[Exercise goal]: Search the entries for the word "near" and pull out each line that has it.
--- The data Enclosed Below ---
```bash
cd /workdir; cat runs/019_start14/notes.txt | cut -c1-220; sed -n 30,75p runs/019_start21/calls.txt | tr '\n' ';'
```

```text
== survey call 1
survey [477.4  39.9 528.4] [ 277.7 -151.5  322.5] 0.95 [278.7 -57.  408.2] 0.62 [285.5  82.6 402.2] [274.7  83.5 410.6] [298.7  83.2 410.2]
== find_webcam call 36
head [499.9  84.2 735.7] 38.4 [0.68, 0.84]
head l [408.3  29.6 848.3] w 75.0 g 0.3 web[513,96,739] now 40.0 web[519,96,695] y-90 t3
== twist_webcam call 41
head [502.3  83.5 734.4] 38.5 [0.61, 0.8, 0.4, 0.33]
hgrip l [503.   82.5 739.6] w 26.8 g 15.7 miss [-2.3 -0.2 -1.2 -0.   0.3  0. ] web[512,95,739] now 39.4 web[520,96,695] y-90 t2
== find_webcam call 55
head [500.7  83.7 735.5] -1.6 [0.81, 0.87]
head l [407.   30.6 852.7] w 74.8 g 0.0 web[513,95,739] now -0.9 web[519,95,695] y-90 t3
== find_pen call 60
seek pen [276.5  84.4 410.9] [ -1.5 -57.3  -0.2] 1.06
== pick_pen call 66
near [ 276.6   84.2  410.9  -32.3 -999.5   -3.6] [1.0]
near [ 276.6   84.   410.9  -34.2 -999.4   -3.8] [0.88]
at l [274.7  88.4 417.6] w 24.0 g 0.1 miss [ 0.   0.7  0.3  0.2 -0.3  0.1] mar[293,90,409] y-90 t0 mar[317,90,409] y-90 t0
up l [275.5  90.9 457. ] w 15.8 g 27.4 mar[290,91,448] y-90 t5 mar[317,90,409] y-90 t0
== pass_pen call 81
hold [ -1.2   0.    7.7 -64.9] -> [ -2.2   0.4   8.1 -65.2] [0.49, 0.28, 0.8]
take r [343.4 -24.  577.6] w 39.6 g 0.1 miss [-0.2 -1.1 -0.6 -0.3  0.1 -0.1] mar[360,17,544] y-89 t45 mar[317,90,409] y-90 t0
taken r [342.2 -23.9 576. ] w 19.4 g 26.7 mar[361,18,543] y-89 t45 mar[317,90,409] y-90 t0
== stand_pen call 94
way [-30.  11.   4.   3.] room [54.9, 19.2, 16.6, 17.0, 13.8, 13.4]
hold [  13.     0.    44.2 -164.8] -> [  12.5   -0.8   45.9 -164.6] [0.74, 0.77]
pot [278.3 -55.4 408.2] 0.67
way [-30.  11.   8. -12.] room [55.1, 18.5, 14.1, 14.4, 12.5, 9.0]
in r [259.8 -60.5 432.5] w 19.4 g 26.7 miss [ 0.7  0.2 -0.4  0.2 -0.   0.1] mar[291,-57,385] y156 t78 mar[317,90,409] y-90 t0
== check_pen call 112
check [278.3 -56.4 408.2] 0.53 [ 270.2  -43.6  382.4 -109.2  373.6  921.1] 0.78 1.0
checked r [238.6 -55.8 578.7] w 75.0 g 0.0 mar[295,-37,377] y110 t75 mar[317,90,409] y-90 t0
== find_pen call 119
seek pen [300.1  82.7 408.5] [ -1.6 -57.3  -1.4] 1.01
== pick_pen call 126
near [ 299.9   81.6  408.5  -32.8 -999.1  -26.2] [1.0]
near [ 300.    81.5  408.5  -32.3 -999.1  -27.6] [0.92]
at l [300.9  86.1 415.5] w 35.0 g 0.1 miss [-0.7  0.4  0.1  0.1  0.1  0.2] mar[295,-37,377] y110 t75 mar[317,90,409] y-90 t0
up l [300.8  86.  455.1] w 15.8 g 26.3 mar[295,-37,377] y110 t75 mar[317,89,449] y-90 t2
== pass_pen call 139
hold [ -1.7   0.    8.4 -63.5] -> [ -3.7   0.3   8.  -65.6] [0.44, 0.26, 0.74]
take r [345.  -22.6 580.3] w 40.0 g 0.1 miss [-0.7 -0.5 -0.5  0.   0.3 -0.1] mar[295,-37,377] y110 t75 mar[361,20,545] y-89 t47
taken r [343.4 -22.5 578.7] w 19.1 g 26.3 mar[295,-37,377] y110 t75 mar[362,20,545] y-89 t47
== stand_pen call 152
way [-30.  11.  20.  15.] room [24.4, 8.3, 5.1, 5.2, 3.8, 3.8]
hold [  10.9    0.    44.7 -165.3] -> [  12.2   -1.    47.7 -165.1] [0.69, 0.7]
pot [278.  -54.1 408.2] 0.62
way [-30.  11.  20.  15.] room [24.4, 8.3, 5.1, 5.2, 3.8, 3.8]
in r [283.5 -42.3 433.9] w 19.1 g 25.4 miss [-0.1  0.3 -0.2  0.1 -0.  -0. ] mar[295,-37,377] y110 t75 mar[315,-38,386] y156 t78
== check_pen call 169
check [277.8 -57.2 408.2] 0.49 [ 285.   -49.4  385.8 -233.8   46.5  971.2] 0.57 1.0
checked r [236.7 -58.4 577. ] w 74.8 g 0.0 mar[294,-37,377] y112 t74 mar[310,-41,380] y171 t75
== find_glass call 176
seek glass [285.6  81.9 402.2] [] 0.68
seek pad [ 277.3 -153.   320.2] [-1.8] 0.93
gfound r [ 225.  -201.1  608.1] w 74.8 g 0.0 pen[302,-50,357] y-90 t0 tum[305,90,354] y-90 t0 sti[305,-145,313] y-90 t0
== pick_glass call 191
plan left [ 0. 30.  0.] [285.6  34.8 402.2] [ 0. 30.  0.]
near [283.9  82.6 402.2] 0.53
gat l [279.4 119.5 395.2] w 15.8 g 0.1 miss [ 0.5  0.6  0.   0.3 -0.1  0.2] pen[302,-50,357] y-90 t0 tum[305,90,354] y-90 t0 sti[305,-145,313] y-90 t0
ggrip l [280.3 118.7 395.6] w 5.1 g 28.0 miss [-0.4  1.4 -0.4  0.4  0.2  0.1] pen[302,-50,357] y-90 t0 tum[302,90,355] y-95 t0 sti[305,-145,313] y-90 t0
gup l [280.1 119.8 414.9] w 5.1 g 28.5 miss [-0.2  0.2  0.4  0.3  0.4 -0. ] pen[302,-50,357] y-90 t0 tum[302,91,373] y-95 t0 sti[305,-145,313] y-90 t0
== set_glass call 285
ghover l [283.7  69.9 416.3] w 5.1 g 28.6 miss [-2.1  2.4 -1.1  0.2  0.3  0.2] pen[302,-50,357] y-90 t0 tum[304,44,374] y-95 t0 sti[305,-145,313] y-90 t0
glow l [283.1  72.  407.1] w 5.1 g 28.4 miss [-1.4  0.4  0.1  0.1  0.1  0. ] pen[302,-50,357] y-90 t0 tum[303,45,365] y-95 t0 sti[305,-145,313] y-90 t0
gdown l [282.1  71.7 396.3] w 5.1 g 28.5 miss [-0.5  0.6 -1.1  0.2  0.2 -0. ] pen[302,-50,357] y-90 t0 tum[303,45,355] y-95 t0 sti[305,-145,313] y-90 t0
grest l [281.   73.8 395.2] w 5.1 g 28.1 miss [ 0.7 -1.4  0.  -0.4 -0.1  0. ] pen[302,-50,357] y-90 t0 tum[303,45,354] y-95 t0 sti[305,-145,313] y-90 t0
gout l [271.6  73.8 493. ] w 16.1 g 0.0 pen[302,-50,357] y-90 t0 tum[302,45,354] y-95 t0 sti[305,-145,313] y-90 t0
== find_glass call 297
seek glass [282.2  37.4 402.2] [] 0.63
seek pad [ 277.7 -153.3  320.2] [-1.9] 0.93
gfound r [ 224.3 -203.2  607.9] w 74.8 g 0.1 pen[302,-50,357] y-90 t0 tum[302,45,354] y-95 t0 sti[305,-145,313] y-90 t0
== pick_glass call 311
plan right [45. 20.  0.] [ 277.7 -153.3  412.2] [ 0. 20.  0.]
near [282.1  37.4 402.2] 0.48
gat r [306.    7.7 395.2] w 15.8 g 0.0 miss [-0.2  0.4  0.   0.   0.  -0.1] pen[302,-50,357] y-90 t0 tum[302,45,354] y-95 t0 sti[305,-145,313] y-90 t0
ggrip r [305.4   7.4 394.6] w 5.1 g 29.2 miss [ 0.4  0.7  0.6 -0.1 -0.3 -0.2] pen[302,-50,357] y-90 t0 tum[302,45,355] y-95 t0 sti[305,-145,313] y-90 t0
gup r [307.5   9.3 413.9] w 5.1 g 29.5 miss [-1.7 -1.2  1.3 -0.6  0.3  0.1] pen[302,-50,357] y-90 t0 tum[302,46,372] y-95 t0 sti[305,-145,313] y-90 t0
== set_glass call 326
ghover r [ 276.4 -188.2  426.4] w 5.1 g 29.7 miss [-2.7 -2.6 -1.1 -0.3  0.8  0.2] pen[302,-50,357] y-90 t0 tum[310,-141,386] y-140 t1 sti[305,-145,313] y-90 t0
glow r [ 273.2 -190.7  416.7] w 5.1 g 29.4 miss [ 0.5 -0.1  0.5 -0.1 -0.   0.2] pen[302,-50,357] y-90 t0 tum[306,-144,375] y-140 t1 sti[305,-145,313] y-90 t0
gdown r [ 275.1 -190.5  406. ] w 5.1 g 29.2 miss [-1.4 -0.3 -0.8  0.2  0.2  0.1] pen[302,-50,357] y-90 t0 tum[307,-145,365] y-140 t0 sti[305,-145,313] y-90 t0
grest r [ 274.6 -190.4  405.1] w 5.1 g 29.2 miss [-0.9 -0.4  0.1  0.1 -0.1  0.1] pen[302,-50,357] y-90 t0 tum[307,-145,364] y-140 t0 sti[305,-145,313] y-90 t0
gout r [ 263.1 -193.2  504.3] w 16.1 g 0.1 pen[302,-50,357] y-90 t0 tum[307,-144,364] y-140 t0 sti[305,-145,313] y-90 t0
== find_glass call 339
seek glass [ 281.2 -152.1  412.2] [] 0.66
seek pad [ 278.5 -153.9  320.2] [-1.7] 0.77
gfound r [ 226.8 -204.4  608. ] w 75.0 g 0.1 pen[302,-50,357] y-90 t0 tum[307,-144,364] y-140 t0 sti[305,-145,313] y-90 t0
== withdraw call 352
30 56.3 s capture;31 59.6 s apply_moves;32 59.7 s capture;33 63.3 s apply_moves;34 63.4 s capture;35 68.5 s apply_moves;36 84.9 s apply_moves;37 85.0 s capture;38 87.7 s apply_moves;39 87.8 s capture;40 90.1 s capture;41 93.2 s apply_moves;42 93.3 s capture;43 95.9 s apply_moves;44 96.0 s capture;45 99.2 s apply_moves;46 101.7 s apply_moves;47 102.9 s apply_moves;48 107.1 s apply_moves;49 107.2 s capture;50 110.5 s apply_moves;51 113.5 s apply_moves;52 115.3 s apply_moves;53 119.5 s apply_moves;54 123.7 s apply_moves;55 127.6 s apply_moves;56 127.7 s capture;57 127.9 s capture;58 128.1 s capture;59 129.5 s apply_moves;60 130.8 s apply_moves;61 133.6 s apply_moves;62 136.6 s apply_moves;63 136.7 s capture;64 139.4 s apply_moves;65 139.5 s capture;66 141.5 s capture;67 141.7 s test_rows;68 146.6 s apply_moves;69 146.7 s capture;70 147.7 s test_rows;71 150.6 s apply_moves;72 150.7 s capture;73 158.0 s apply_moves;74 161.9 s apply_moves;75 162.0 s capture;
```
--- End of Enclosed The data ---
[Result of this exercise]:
near [ 276.6   84.2  410.9  -32.3 -999.5   -3.6] [1.0]
near [ 276.6   84.   410.9  -34.2 -999.4   -3.8] [0.88]
near [ 299.9   81.6  408.5  -32.8 -999.1  -26.2] [1.0]
near [ 300.    81.5  408.5  -32.3 -999.1  -27.6] [0.92]
near [283.9  82.6 402.2] 0.53
near [282.1  37.4 402.2] 0.48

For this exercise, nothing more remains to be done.